В этот момент рядом со мной появилась Ляля. Я даже и не заметил, куда она пропала раньше, а теперь появилась в комнате, держа перед собою огромную крюшонницу из гравированного граненого хрусталя. Вообще-то эта кошмарная посудина с тех самых пор, как покойная бабушка привезла ее из поездки в санаторий на карловарские воды, стояла без движения в буфете. Но тут пригодилась: теперь в ней была навалена чудовищная груда вареников. Я даже представить себе не могу, сколько времени Ляля их лепила и в каком таком котле умудрилась разом сварить.

Следом вторая тетка, Инна, внесла стопку суповых тарелок и большую миску розового сметанного соуса с торчащим в ней половником.

Все это было установлено тут же на обеденном столе, и толпа киношников моментально сгрудилась вокруг хрустальной лохани. Я отметил про себя, что никаких привилегий голливудским суперзвездам не полагалось: Коннери, Брандауэр и Шепизи тянули свои ложки к миске с варениками на общих основаниях.

Через некоторое время я услышал изумленный рык Джеймса Бонда, перекрывающего своим фирменным баритоном общий гомон:

– Оу год! Дис из соур-шерри дамплингс! Итс ааммеейзинг!

Ляля зарделась.

Вареники были с вишнями, конечно. Эти вишни росли у нас на участке, за гаражом: ягоду они давали почти черную, лакированную, но кислую и терпкую, такую, что вязала рот. Много ее не съешь, но мы-то каждый год в середине лета знали, на что ее употребить.

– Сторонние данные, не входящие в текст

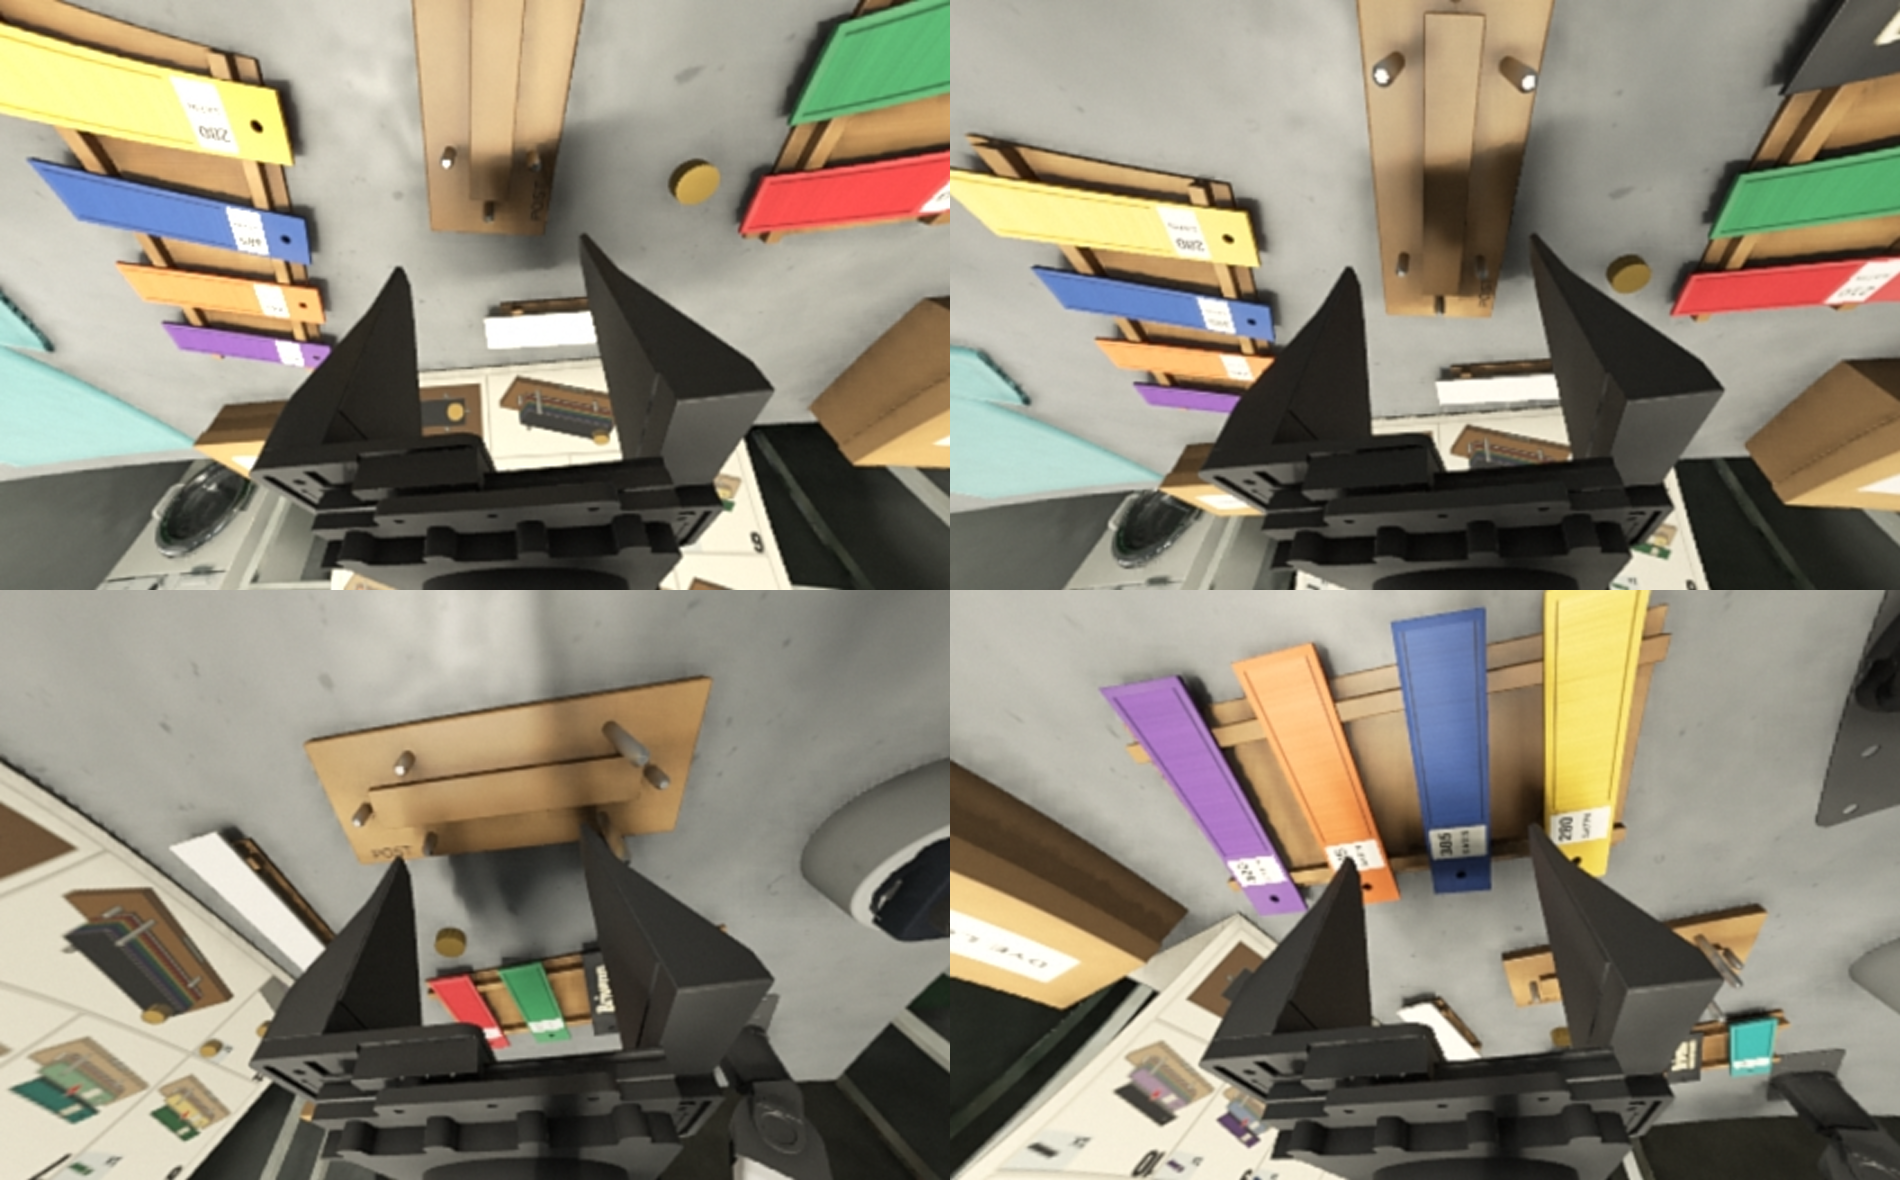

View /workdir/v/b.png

Полагалось освободить вишни от косточек, пересыпать сахарным песком и оставить как минимум на три-четыре часа, пока пустят сок. Тем временем замесить гладкое, тугое, но в то же время достаточно легкое тесто из четырех стаканов свежепросеян-ной муки, чайной ложки соли, стакана ледяной – действительно ледяной – воды, двух яиц и еще одного желтка. Дать ему отдохнуть часок под влажной салфеткой, а потом разделить на небольшие колобки и раскатать каждый в блин толщиной миллиметра три. Тоньше не нужно, а то сочная начинка потом станет прорываться наружу.